What Teenagers (And Lola) Taught Me About Integrity

Therapy Dog Lola and Catherine Whitlow on a walk in the Autumn

Written on a rainy Thursday, curled up in front of the fire with a box of antibiotics and Lemsip on one side and a snoring cocker spaniel warming my feet on the other.


If you’re imagining a very glamorous, wellness influencer style moment…please don’t. This is more “slightly soggy woman with a chest infection trying to write a blog between coughing fits.

But maybe this is the perfect setting to think about integrity…the unglamorous, show-up-even-when-you-feel-like-mush kind of integrity that teenagers and young people can spot a mile off.

Some of the teens I work with start off looking completely uninterested, you know the side eyes, the long dramatic sighs, the “I’m only here because school told me to” energy. And that’s fine. We don’t take it personally.

Every week, we check: “Do you want to come with me and Lola?”
And every week, they say yes.

So me and Lola show up. Honest. True. Warts and all. Not perfect, not polished, just our actual, authentic selves.

And every single time, eventually, those teenage walls start to crack. They suss us out. They push a bit, because, let’s be honest, many adults do give up on them. Many adults leave at the first sign of “difficult.”

But we didn’t leave.
We came back every week anyway…sometimes twice a week.

Lola still greeted them with the same unshakeable, tail wagging loyalty and love she gives to everyone. The teens come for Lola, she’s the reason they’re there, the safe presence that makes everything else possible. The anchor that gives them enough stability to believe in the possible.

And that’s when it happens; we find ourselves chatting as though we’ve known each other for years. Sharing worries, frustrations, tiny victories, and big feelings about the future. Lola sprawled out on the floor between us, legs often sticking straight up in the air while she demands a belly rub or ear scratch.

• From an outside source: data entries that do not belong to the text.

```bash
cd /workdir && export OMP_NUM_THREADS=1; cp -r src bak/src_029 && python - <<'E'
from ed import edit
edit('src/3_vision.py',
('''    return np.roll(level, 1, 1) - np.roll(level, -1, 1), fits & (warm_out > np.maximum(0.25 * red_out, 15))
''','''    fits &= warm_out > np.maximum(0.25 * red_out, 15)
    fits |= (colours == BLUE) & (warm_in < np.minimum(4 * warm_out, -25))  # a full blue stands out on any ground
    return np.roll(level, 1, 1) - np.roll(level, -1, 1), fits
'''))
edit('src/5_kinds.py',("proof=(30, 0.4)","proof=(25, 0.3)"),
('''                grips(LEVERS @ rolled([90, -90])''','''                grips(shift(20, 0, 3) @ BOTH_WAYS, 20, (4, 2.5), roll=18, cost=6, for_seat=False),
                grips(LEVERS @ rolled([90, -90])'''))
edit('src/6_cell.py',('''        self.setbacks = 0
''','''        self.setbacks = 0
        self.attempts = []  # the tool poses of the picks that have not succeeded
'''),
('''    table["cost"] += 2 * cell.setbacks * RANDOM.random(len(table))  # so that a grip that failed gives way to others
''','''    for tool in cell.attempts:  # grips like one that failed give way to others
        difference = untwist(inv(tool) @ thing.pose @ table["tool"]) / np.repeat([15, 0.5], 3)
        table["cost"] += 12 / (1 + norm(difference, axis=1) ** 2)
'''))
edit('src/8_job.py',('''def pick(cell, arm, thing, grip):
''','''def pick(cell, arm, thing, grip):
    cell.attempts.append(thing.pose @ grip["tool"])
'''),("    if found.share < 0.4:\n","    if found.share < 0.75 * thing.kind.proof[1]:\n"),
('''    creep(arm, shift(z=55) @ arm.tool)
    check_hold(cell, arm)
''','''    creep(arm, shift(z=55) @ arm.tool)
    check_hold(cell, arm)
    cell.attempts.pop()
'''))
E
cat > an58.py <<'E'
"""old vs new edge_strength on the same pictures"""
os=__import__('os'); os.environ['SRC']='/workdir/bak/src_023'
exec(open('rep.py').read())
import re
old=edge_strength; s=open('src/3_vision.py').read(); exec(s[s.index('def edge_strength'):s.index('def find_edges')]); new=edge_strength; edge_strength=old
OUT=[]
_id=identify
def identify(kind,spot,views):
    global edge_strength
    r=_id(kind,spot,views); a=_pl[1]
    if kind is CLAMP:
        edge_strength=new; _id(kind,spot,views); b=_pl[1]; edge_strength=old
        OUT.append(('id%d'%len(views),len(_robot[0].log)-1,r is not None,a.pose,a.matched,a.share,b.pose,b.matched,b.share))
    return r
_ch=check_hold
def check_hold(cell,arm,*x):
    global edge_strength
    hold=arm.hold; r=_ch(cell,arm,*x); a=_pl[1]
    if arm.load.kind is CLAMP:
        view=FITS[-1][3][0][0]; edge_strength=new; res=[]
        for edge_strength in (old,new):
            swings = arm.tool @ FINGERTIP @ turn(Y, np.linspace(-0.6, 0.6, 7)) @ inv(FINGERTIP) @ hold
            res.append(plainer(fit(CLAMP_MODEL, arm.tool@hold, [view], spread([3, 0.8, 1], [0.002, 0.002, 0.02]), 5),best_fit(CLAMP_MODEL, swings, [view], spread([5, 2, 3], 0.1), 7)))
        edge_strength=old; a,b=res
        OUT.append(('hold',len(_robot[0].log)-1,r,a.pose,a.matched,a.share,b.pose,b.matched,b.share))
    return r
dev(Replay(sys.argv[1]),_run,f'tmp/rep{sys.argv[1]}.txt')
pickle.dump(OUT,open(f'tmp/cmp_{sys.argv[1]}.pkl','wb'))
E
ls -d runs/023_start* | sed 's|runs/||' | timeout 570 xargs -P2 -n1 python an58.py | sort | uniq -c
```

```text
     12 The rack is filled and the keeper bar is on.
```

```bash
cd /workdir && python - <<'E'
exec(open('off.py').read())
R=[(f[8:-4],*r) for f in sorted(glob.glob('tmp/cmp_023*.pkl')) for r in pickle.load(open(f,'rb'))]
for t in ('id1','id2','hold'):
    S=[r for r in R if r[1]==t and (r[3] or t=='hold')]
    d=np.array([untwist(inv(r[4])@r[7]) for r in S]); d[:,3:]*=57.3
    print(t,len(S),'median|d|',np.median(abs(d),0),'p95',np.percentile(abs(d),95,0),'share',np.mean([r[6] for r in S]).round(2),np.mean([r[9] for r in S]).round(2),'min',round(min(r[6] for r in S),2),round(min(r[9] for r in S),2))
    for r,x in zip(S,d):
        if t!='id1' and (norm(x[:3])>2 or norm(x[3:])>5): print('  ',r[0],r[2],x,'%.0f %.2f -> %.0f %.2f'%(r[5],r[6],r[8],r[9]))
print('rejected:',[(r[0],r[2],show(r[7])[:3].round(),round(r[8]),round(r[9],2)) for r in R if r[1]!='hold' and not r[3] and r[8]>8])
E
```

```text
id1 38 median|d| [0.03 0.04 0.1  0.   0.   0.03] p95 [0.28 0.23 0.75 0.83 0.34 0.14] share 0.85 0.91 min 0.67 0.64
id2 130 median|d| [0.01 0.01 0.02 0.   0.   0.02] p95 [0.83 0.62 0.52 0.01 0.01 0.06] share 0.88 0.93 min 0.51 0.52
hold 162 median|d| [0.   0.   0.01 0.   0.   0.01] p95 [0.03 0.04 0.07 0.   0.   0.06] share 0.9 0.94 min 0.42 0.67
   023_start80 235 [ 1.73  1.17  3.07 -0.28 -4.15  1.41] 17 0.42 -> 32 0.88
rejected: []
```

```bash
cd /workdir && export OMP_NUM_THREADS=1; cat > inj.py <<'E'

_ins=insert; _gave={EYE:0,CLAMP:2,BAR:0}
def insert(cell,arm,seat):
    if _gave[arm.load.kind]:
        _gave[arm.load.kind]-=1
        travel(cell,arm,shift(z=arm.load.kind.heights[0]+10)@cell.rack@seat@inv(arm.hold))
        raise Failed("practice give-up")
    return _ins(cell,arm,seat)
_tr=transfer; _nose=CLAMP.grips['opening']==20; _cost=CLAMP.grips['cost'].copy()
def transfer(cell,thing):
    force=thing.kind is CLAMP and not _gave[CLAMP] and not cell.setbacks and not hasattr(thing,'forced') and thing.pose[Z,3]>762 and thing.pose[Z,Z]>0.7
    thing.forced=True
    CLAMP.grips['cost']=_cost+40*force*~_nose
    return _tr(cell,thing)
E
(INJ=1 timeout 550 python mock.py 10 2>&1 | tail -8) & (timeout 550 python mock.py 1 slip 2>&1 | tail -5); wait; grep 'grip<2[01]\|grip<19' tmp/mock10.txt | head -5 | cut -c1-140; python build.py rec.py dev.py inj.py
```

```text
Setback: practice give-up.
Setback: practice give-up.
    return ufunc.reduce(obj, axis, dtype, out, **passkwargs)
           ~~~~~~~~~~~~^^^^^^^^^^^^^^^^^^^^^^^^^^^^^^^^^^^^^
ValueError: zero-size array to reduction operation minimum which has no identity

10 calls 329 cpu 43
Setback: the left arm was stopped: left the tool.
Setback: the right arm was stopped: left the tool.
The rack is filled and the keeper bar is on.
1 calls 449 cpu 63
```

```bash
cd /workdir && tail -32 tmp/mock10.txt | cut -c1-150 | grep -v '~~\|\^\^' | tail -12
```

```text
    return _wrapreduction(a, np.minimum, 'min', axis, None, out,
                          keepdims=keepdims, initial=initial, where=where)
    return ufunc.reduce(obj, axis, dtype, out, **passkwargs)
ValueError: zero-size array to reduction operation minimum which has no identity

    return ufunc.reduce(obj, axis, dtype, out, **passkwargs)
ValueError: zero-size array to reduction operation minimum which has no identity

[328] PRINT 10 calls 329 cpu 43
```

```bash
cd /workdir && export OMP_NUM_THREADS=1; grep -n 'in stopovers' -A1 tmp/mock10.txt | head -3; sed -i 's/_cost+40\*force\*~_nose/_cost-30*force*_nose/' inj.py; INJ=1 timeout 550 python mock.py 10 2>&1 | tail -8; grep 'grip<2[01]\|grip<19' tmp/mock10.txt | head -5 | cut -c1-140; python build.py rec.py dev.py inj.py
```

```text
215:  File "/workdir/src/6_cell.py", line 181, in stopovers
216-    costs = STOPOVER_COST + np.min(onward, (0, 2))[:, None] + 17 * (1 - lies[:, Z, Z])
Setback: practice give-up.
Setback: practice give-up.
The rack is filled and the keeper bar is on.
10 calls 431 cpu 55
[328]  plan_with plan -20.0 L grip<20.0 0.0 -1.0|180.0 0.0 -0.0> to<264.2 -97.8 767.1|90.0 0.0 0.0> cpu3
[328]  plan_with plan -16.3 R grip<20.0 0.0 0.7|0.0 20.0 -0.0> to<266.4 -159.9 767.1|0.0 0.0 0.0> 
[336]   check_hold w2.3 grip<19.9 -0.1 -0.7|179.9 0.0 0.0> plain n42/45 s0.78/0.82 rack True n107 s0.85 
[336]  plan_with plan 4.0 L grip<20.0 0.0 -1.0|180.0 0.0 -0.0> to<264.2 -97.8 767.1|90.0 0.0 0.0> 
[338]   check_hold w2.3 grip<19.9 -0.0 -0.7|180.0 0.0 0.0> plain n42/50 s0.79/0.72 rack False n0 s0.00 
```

Because even the young people who seem the most unmotivated, disengaged, or “not bothered” have hopes, dreams, and aspirations. They’re just often too scared to show them until they feel safe.

It’s a vulnerable place to be, if you think about it.

And trust me, teenagers, pre teens, and children can smell fake from three corridors away.
You can walk in with your best “professional face,” your neatly rehearsed script, and your laminated worksheets…and they’ll clock in 0.4 seconds whether you’re genuine or not.

That’s why integrity matters more with young people than almost anyone else.
Or anyone who has experienced trauma, really.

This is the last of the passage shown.